We’re like the proverbial frog who’s merrily swimming in a pot of cold water, hardly noticing the slowly increasing temperature until it’s too late and he’s boiled to death – which is probably how the extreme heat of 2021 snuck up on me. Climate patterns have shifted slowly over several decades, but now, they’re ramping up. In the late 1970s when we first settled into the western slope of the Northern California Sierra, it was common to get 2-3 feet of snow at a time. Today we’re lucky to get 2-3 inches at a time. Same with rain.

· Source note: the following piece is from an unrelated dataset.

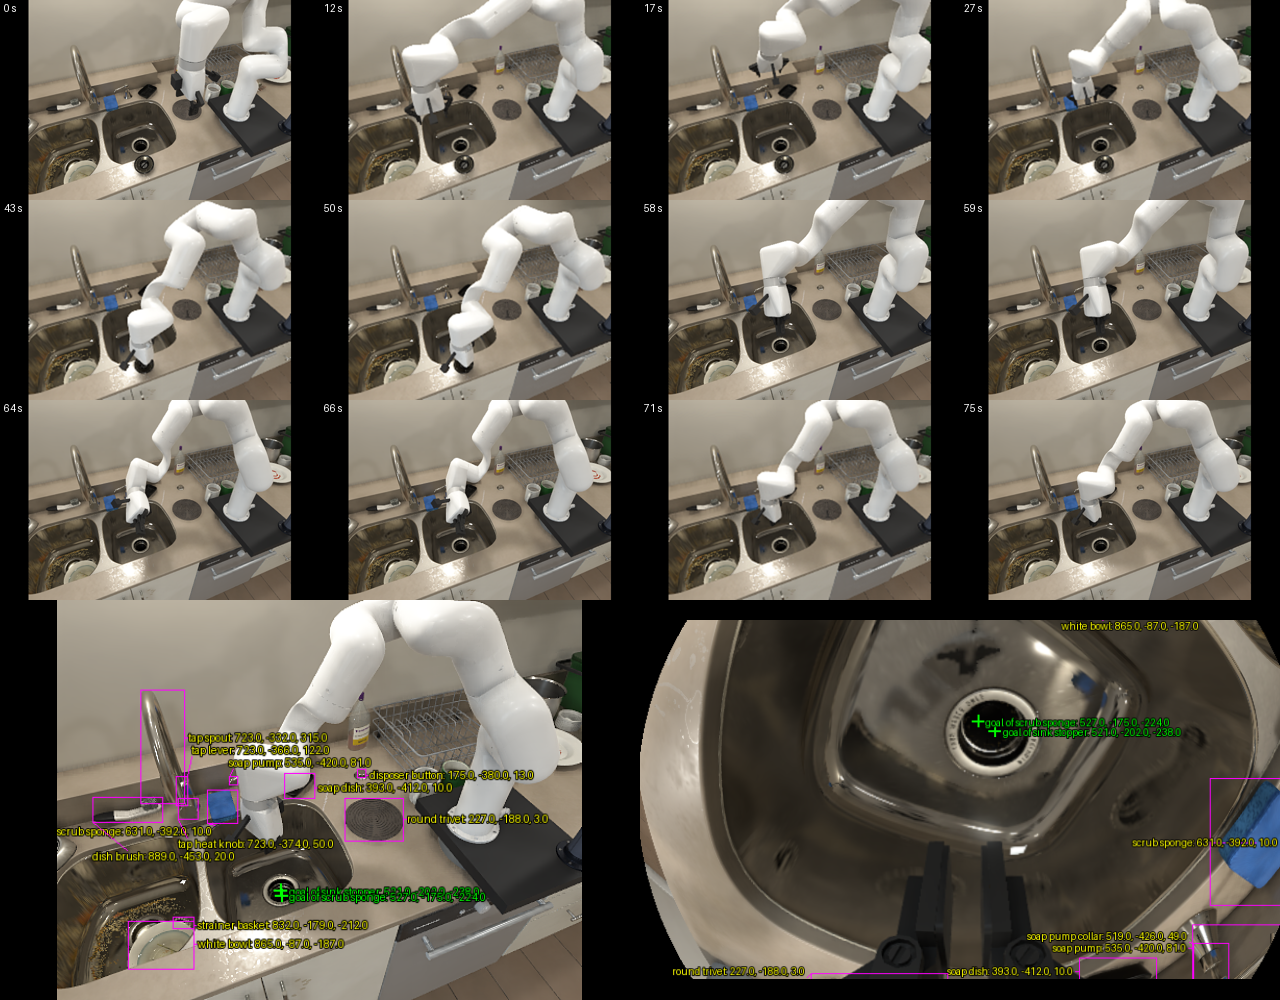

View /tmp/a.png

Whereas we used to count on rain starting November, now we’re lucky to start getting substantial rainfall in January or February. We worry that our well might run dry.
The end of gardening as I’ve known it and time for a whole new gardening strategy
The extreme heat wave of July 7, 2021 and subsequent hotter-than-usual days will forever change the way I garden. I’m already thinking of new strategies for next year’s vegetable garden and I’m hoping you might have ideas to add to the list.
Please send your suggestions to me at: email@example.com, and I’ll share them in a future blog.
Here’s my start:
- Focus on seeds that are drought and heat tolerant. I’ve a feeling we’ll be seeing more of these in the 2022 seed catalogues.
- Create moveable shade covers for my raised beds that can also serve as early/late frost protection. You can do a lot with PVC pipes and shade cloth.
- Study how indigenous peoples and desert dwellers grow food in hot, arid climates, such as the “Three Sisters” approach where corn, squash, and climbing beans create a supportive environment for each other.
- Focus on plants that grow well in the shoulder seasons of spring and fall when it’s not so hot.
- Let the shade of tall or vertical crops shade plants below. I might plant corn as a wall of shade in each bed.
- Continue automatic drip watering between 1-4 am, and mulch, mulch, mulch to preserve moisture. Mist plant leaves by hand in the cool of the evening.
- Research the “50 Future Foods” project that I wrote about in Heart Wood.
I’ll end with a new plant in my garden that is growing well in this year’s heat: the North Georgia Candy Roaster Pumpkin. Originally cultivated by the Cherokee peoples in Southeastern part of our country, it’s like a cross between a butternut squash and pumpkin and stores well. I can’t wait to try it this winter!